Researchers say that Medivation's experimental Alzheimer's therapy Dimebon appears to actually increase levels of the toxic protein amyloid beta while still delaying progression of the memory-wasting disease. And they don't quite know what to make of that conclusion.

"It was startling to observe that a compound with an apparently beneficial clinical effect on cognition caused acute elevation of amyloid beta levels in 3 out of 3 systems, in 2 labs," Dr. Samuel Gandy, a researcher at Mount Sinai School of Medicine in New York, tells Newsweek.

Gandy presented the data from a mouse study at an Alzheimer's meeting in Vienna. For years now researchers have concentrated on eradicating the toxic protein that builds up in the brains of Alzheimer's patients, theorizing that if you get rid of the protein you can treat the disease. But no one had figured out exactly how to target Alzheimer's. Gandy pronounced himself somewhat mystified by the results.

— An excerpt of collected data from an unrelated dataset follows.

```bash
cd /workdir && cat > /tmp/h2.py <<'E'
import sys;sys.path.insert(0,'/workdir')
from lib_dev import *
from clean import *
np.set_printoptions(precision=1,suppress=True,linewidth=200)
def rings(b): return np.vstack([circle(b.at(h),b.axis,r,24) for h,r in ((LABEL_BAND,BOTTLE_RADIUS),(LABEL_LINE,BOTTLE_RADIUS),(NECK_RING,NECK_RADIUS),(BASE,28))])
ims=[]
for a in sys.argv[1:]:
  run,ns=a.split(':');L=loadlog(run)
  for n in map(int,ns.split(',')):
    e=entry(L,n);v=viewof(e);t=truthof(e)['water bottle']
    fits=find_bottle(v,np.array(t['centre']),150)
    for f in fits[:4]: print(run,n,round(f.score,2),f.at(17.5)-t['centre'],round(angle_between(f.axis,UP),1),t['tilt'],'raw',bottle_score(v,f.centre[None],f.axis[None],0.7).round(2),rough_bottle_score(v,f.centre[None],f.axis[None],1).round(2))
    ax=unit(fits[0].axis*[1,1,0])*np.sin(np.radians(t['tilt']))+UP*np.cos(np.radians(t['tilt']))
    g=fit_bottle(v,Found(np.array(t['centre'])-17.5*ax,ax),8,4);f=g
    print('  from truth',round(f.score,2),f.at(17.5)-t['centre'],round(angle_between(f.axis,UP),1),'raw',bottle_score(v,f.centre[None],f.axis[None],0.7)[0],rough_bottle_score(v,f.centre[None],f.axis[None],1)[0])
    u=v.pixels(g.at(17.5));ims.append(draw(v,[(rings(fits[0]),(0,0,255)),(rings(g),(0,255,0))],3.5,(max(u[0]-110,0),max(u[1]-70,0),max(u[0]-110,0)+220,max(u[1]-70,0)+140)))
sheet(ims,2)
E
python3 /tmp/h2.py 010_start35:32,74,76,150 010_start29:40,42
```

"We think we want amyloid levels to go down," Gandy told Reuters in a telephone interview. "Here is this compound that is looking very promising clinically that is making amyloid levels go up."

Dimebon is widely viewed as one of the most promising Alzheimer's therapies now in clinical development.

- check out the report from Reuters
- check out the story from
Newsweek

Relaed Articles:
Medivation shares soar on $725M Pfizer deal
Dimebon shows positive data in Alzheimer's study
Medivation touts Phase II data on Huntington's therapy

Comment on Facebook

Product Reviews

Login or Register to write the first review.